しかし…私は別に、自分自身を特別な人間であるとは思っておりませんし、また…子どもさんの前で、自分を偉く大きく見せたいわけでもありません。
ただ私が学校現場に出向くのは…
いわゆる健常者と言われる人たちが、学齢期に障害者のことをほとんど知らずに育つように。
障害者である私もまた、障害のない人たちの考え方、感じ方を学び、よく知る必要があると思うからです。
とりわけ、子どもさんの発達成長過程における価値観の形成、倫理観の確立される過程を知ろうと思いました。
子どもさんが私を見つめる視線、私に向かって語られる言葉から、私もまた、子どもさんの心について学んでいます。

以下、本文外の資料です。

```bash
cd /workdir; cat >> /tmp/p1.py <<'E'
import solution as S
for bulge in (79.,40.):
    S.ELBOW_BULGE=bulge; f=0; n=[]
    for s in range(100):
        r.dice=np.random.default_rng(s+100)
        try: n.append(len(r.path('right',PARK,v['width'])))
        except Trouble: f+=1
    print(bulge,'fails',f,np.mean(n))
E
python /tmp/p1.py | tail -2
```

こうしたやりとりに、年齢差や立場の違いはあれど、どちらが偉いもないと思うのです。
互いに、自分の知りえないことを伝えて学び、交流するのみのはずが…
多数の子どもを少数の大人が管理監督する…という学校の仕組み上
『大人というのは偉い存在である』
という演出テクニックを使わざるを得ません。
仕事のために必要な事としてそういう演技をしているだけならいいのですが…
先生の中には…あたかも本当に自分が子どもたちよりも偉いかのように錯覚して、悦に入ってしまう人がおられるようです。
『学校』という閉鎖環境における異質なコミュニケーションが、常態化しているように見えます。
私のような身障者の姿が、ある種……スペシャルでミラクルなものとして子どもさんに受け止められてしまうのも…
年長者を無条件に、実際以上に偉大なものとして扱う演出効果の悪影響だと感じます。
年長者を敬う心を、古来から日本人は美徳としてきました。
しかし実際は…子どもさんのお手本になることを心がけ…己を律して生活する人は、社会の中にどれほどいるものか、私には疑問です。
子どもさんに道徳を守れ!と言う前に、胡散臭い道徳を押し付ける前に。
真に『道徳とはなんぞや』と、問うていかねばならないのは、大人の側……
つまり自分自身の方だということ。
子どもに道徳を教えたければ、ルールと同じくらいの愛情を持って当たらねばならぬことを、
大人の側が、よく自覚すべきです。